Help please.
My mum is 86 and becoming increasingly confused at times and I would love some good advice on how to help her to deal with this - and me too.
While a lovely mum who has tried to do her best, she has always been a very anxious and rather passive/aggressive person, with a tendency towards smothering/controlling behaviour towards me - all the lifelong legacies of dreadful childhood traumas.
She's flying solo now - has been for 3 years since my father died. I'm her only child and live 80 miles away from her - she won't move closer to me, and my kids are all in their mid-late teens and work / go to school where we live so it's not a good time for us to move closer to her.
She's getting more forgetful - her short term memory is dreadful at times. She frets and frets about money - but she has plenty. Our financial adviser, who is lovely, very kind and a long-time family friend, visited recently and went through it all with her - wrote it all down for her etc and yet she still denies that things are ok in this area. She used to be immaculate but recently she's started to take less care of her appearance - not washing so frequently, not brushing her hair, and wearing grubby clothes. She will leave pans of half-cooked cold food on the stove for days so that when I visit (usually weekly) I find mould growing in the pots. She frequently wets herself but refuses to use the pads I have bought for her and shouts at me, accusing me of 'being nasty to her' when I say she needs to change her clothes. She's recently been fitted with a hearing aid - but at home, in private and away from the doctor's gaze, she refuses to wear it. And she's started to ask me things like 'what time is your father coming home?' etc. She doesn't do all of this all the time - but it's all worrying me.
I also don't think she eats particularly well when I am not with her to cook for her. And she drinks a bit too much sherry for my liking.
And yet, if she has to speak to / see her GP then she gets herself smartly dressed, makes perfect sense when she talks to her, and denies she has any problems. She says to me that she is afraid she will be 'put into care' yet I have reassured her that I will do everything I can to support her in whatever ways she finds acceptable.
I have suggested that we look into getting some support for her at home - help with washing, cooking, cleaning etc - but she will not hear of it and gets very angry if I try to discuss this with her.
She also refuses to go out anywhere unless I take her - so will not join the local stitch and bitch group where she could enjoy a chat and a knit, will not go for a coffee with neighbours at the local chapel drop-in on a Saturday morning etc etc.

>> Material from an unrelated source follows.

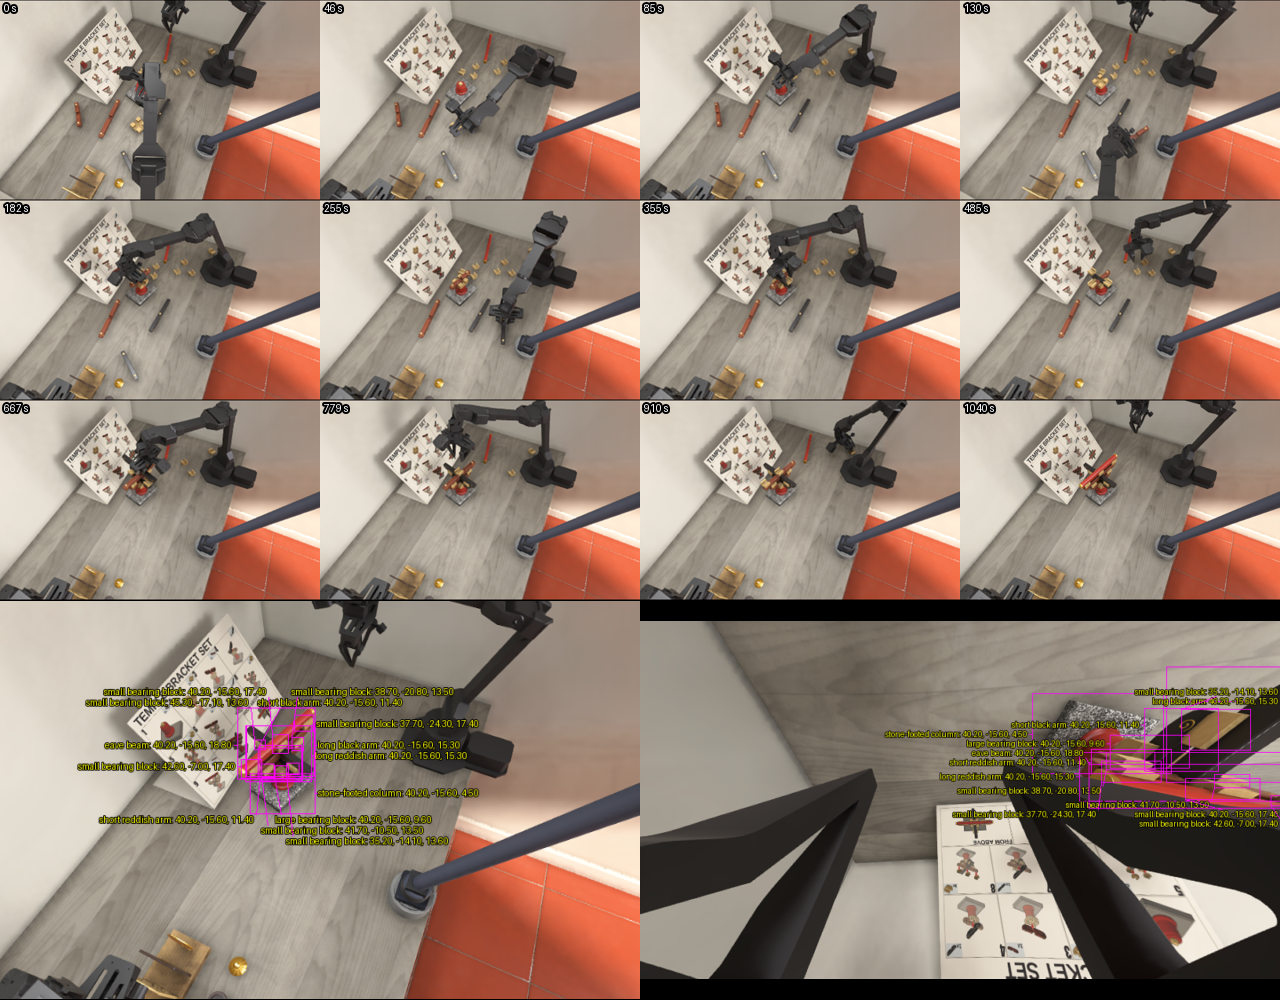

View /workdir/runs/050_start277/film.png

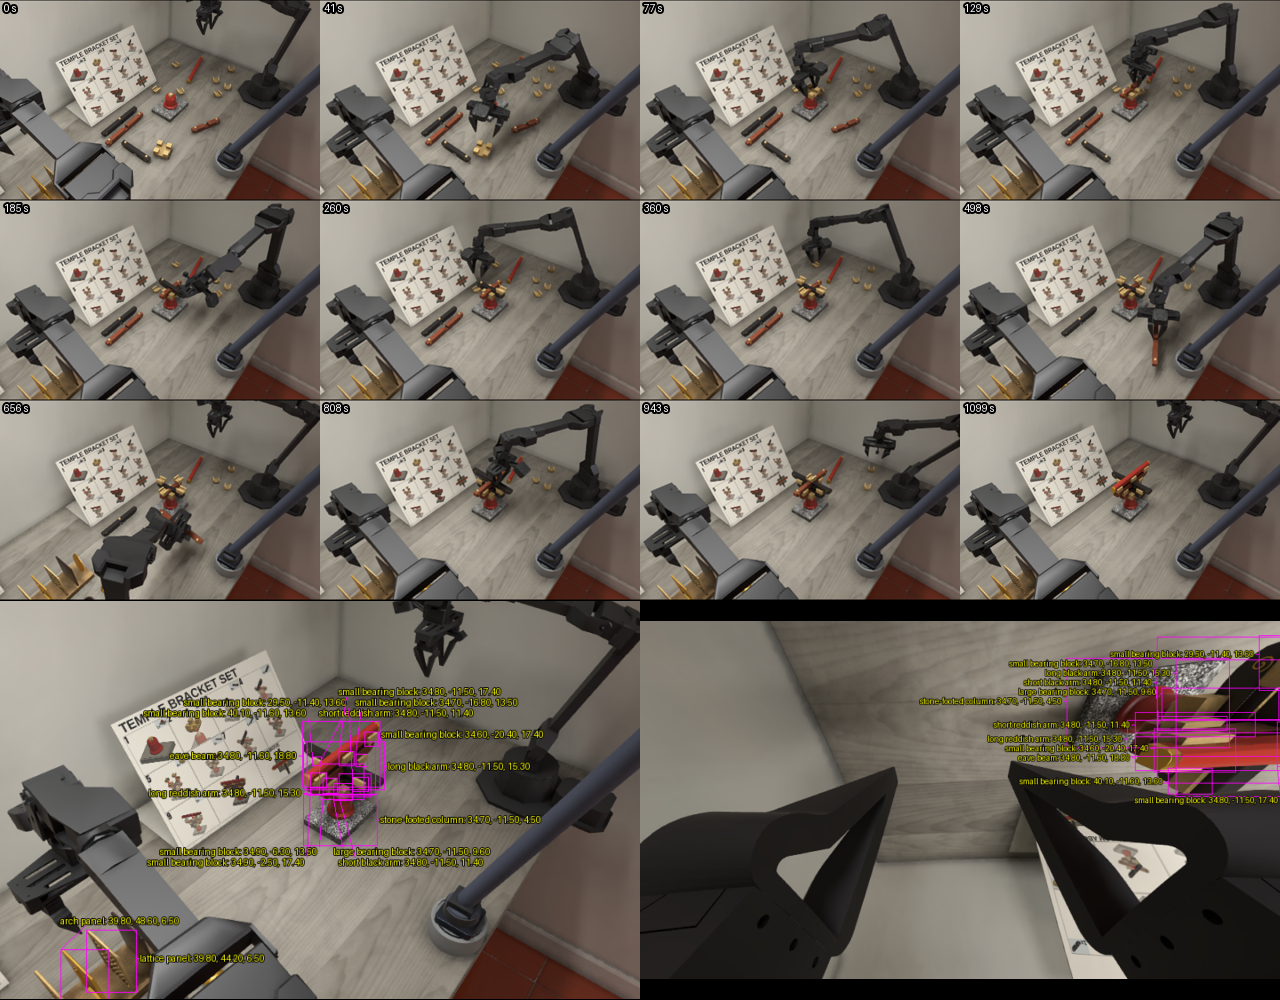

And when she's in the house, all she does is get dressed, eat crisps, and sit in her chair and stare into space for hours on end, or semi-doze.
When me or one of my kids visit, she will make us food, go to the supermarket with us and will have a coffee in a cafe or something. And when she stays with me, she will venture out to the pictures with us - so she clearly wants to do stuff. But she is putting so much pressure on me to make it all happen for her, and while I love her and want to help, there are limits to what I can do - plus it is quite stressful for me at times because I never know when her mood is going to change and she'll start to verbally attack me.
And when she says black is white, for example, and I then gently say, no, actually black is black - then she'll have the most massive go at me.
What's going on here? And what do I do?